In addition to Peter Angelos' problems, Detroit Tigers manager Sparky Anderson was put on an involuntary leave of absence as he refused to manage replacement players. Two days after Anderson's punishment, the Toronto Blue Jays assigned manager Cito Gaston and his coaching staff to work with minor league players so that they wouldn't have to deal with replacement players. On March 14, the players' union announced that it would not settle the strike if replacement players were used in regular season games, and if results were not voided. On April 28, the Ontario Labor Board announced that replacement umpires would not be allowed to work Blue Jays home games. Under the Ontario labor law then in force, replacement workers were not permitted to be used during a strike or lockout.
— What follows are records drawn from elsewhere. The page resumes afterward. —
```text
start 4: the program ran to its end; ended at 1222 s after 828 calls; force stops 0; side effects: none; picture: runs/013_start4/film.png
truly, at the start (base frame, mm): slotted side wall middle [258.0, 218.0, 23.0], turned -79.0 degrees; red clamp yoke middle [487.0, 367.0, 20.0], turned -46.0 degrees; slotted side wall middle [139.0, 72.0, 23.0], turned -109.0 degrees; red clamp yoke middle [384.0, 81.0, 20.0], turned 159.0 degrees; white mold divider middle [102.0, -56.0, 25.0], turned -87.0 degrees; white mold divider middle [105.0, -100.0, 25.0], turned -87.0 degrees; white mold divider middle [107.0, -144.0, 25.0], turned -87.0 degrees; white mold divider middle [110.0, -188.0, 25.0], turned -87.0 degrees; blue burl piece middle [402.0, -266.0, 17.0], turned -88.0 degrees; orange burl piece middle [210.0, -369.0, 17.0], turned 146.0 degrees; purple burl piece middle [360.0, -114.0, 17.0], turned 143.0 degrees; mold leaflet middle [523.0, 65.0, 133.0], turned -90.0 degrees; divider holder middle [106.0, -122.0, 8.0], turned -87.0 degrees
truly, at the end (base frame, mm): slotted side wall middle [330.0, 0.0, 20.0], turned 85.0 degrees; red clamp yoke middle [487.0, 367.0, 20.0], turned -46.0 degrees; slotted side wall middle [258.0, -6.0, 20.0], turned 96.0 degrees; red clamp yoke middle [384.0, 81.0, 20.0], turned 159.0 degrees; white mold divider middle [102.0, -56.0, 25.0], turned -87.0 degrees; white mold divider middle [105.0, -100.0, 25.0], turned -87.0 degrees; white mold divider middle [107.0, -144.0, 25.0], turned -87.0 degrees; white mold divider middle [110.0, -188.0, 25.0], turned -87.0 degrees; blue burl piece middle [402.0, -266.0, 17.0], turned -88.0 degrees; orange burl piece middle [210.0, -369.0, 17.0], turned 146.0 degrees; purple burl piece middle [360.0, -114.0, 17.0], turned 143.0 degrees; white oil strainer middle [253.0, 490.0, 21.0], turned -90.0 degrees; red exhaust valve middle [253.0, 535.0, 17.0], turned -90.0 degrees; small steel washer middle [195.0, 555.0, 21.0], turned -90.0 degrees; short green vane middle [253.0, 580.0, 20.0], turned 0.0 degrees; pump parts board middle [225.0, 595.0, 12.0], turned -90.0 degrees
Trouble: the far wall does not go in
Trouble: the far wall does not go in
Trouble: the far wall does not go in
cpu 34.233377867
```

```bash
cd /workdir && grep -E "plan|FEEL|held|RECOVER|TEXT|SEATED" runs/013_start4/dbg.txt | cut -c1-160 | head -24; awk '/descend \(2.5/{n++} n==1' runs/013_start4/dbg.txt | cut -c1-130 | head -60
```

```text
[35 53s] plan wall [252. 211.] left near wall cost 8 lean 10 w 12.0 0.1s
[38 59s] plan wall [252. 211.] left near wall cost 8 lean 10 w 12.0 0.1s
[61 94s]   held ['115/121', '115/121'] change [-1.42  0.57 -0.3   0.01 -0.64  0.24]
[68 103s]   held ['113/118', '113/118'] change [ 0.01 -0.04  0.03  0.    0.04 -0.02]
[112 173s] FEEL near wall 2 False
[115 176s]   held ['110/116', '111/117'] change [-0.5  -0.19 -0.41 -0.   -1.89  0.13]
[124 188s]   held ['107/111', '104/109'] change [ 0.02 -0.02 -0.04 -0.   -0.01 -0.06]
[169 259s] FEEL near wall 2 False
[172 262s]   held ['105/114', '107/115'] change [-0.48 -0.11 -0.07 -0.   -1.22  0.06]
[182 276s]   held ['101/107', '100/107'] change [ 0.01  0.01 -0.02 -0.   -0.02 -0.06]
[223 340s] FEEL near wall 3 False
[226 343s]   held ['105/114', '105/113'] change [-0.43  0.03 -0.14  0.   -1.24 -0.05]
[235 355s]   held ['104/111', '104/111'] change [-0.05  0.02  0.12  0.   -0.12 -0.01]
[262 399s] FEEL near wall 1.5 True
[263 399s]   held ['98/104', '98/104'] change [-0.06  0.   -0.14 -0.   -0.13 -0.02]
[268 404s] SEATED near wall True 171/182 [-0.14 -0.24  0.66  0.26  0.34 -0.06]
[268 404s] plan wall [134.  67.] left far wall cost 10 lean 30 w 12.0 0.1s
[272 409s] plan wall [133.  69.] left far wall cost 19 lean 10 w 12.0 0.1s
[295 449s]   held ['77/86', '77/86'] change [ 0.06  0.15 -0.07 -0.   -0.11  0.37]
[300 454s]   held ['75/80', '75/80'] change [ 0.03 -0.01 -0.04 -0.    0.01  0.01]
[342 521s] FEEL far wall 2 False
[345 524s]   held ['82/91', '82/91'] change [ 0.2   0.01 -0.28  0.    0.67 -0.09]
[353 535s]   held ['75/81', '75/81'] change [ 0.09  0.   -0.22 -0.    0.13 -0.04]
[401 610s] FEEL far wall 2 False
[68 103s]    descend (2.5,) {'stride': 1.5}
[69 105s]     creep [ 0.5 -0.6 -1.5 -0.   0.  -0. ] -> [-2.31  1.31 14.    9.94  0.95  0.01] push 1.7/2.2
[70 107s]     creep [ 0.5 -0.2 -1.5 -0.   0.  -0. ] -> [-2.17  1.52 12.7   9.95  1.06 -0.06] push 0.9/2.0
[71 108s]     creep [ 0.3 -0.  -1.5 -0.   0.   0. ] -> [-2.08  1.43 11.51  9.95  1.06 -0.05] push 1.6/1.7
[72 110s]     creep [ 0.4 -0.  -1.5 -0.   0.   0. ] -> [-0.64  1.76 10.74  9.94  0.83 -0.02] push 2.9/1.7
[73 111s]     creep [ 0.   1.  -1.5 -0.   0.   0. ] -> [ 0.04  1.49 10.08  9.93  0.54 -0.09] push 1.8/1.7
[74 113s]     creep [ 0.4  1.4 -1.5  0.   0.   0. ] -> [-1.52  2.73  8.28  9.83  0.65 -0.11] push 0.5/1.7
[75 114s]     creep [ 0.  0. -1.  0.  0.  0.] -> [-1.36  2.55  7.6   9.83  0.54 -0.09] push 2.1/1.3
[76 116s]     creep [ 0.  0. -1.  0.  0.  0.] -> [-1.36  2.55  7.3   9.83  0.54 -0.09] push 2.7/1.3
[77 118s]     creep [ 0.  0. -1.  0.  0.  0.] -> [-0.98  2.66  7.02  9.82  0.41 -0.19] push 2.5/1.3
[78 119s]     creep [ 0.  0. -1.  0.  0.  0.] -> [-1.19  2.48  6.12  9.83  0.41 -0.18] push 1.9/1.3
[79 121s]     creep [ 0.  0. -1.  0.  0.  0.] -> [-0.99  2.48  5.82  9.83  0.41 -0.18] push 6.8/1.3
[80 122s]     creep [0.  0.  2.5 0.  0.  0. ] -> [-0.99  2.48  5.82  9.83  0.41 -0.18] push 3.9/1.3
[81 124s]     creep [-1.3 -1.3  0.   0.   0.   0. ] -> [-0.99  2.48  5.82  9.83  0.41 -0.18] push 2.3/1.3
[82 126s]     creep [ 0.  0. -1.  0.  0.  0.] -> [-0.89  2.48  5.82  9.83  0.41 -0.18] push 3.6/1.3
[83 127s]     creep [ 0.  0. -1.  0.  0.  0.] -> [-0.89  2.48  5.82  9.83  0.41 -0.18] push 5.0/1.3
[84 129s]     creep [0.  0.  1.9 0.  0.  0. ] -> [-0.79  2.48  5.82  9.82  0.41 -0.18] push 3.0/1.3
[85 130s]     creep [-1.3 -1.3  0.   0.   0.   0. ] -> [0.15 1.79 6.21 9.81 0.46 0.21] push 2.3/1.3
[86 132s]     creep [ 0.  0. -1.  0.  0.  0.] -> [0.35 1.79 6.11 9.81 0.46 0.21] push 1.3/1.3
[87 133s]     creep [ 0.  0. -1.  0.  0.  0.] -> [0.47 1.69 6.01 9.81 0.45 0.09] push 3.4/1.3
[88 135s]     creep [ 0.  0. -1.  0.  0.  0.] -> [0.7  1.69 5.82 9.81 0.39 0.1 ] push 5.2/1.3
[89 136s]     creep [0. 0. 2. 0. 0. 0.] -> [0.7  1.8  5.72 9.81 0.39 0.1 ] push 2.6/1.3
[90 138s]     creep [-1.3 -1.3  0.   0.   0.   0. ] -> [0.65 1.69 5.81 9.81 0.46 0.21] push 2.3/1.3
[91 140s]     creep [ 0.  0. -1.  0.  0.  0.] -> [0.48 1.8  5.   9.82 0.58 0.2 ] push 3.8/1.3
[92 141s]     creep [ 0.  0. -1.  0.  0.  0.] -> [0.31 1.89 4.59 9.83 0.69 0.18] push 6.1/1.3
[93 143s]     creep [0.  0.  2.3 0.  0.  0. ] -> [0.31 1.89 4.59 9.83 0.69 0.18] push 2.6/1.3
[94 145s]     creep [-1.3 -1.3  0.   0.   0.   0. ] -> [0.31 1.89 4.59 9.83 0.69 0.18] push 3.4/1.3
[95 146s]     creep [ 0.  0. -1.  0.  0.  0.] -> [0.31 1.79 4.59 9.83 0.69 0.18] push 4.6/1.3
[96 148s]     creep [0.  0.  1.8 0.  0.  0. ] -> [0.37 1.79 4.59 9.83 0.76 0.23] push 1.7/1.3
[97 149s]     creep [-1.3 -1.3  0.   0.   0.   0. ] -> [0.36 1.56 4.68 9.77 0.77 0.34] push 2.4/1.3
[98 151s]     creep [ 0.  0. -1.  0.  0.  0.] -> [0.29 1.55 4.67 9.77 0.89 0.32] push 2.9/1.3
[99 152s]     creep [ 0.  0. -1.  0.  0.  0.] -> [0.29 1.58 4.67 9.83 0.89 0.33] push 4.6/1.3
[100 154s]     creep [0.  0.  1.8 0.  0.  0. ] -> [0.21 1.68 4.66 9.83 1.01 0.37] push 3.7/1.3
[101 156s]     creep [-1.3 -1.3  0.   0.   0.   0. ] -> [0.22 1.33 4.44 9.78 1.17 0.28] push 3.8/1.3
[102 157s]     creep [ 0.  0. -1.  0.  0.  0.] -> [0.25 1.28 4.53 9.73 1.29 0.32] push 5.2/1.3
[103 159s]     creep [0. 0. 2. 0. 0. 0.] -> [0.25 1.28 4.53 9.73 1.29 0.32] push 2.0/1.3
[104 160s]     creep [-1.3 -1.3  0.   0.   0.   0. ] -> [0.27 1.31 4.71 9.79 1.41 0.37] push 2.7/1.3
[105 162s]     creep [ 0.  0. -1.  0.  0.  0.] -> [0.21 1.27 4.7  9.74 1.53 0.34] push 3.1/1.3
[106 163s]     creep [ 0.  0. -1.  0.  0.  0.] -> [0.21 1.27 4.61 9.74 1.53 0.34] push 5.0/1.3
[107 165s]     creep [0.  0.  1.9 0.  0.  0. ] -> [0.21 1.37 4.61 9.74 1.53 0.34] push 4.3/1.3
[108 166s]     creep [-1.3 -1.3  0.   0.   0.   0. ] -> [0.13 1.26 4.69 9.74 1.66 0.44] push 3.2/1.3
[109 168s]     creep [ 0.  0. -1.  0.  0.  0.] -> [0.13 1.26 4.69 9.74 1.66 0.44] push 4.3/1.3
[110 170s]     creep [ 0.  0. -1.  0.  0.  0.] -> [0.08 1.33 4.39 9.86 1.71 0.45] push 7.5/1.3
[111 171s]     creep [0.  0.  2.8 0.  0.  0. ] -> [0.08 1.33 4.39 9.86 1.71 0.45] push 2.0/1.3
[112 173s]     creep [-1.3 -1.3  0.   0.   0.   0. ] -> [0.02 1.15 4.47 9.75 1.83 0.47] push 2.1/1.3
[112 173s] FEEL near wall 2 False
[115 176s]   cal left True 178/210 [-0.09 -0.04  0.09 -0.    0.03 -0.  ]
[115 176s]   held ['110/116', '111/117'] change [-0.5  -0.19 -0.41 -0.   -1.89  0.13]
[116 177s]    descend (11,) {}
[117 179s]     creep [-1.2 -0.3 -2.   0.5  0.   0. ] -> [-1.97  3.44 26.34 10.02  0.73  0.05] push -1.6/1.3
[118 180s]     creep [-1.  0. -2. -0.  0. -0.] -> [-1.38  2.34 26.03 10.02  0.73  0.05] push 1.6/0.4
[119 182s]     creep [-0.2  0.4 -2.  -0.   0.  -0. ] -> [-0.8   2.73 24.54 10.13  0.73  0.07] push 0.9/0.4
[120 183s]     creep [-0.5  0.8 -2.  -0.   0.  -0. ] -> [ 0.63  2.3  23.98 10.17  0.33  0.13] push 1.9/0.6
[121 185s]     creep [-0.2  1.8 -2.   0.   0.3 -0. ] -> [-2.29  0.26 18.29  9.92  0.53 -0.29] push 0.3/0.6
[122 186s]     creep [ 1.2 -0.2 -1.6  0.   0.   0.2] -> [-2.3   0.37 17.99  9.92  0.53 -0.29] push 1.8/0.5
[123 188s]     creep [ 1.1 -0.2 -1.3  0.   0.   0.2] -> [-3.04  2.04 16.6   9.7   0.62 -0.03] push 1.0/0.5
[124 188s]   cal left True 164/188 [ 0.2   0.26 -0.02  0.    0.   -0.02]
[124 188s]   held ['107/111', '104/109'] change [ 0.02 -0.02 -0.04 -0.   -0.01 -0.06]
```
On March 29, the players voted to return to work if a U.S. District Court judge supported the National Labor Relations Board's unfair labor practices complaint against the owners (which was filed on March 27). By a vote of 26-2, owners supported the use of replacement players. The strike ended when federal judge Sonia Sotomayor issued a preliminary injunction against the owners on March 31. On Sunday, April 2, 1995, the 232 day long strike was finally over. Judge Sotomayor's decision received support from a panel of the Court of Appeals for the Second Circuit, which denied the owners' request to stay the ruling. Sotomayer later became an Appeals Court Judge herself in 1998 and was nominated by Barack Obama to the U.S. Supreme Court (to replace Retiring Justice David Souter) on May 26, 2009. After some partisan dispute, Sonia Sotomayor, the Baseball Judge, was confirmed by the Senate by a vote of 68-41 on August 6, 2009, and she was sworn in on Saturday, August 8, 2009 in a ceremony carried on national TV. Sotomayor, the Baseball Jude, was honored on June 4, 2010 when Bronxdale Houses, where she grew up, was renamed Justice Sonia Sotomayor Houses.
The 1995 season, which was revised to 144 games instead of the normal 162 (a decision that was made on March 26), resumed April 25 under the conditions of the expired contract despite the lack of a collective bargaining agreement. The regular officials continued to be locked out until May 3.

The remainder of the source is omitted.